• Updated 2023-07-12: Hello, Guest! Welcome back, and be sure to check out this follow-up post about our outage a week or so ago.

Quadra 630 PATA: Slave Capable?

Elfen

Well-known member
Because the IDE controller on the 68k Macs doesn't implement master/slave.  As has been covered multiple times in this thread.
That's a given. I'm more towards to the question of 'at what board meeting was this decided and why?'

 

Elfen

Well-known member
I think CF is a whole other can of worms, but it's related to a bigger problem with the onboard ATA controller.

I'm going to open a separate "CF As A HD" thread on the hack section since it it going to lead away from this discussion of the Q630 PATA. This way we can cover more machines and not just the Q630.

 

Floofies

Maker of Logos
Well alrighty then.

Anybody know of standalone PATA RAID hardware that supports PIO? I know there's internal expansion cards out there, but what about something that operates by itself in a box (save for plugging into an ATA socket for data)?

 

Cory5412

Daring Pioneer of the Future
Staff member
To add about the blue-and-white G3 and the Power Macintosh G4:

The original B&W G3 does "support" slave drives, but it's often recommended against because it works poorly. The best way to put it is that the second revision of the board "improves" slave drive support and removes an error that could cause corruption if you had a slave drive.
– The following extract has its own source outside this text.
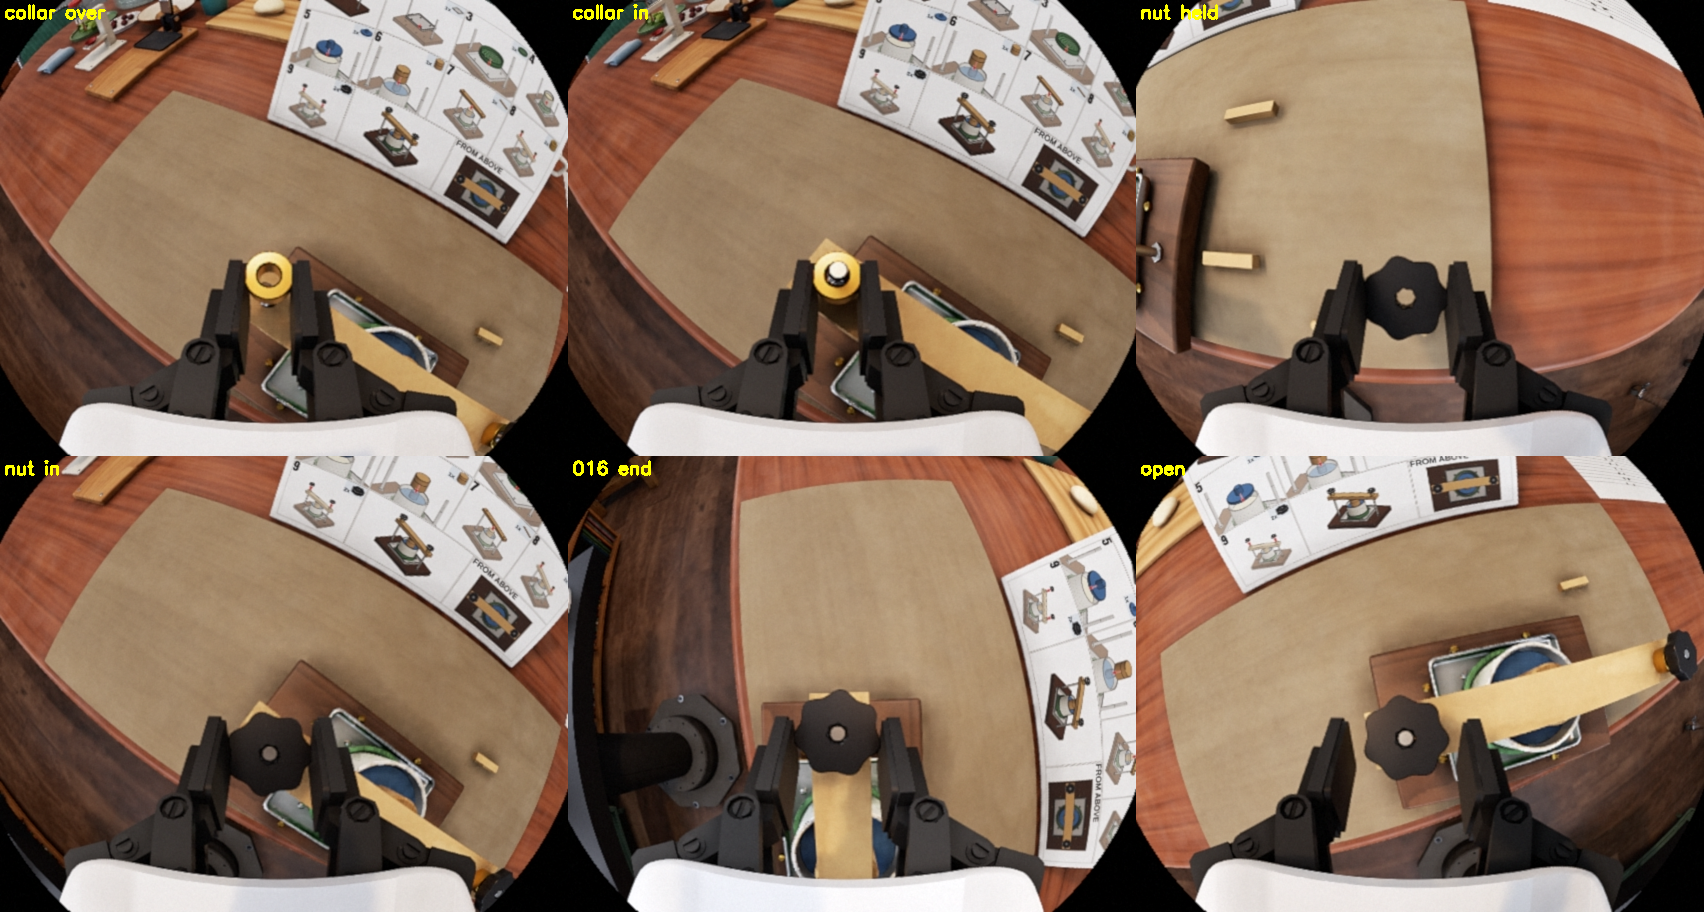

I've never been able to find any reference to any Power Macintosh G4 not supporting slave drive operation, and in fact, my Yikes! G4 board happily ran two IDE devices on each of its onboard IDE channels with no troubles whatsoever.

 

johnklos

Well-known member
There are a good number of hardware mirroring options out there. They're all SATA these days, but a SATA to IDE adapter is less than $10 USD. I use several - for smaller machines I have the kind that mirrors two 2.5" SATA drives, and for larger I have the kind that mirrors two 3.5". The mirroring 2.5" are great - they fit in the same space as a single 3.5" hard drive.

They even work great with SCSI-IDE and SCSI-SATA adapters.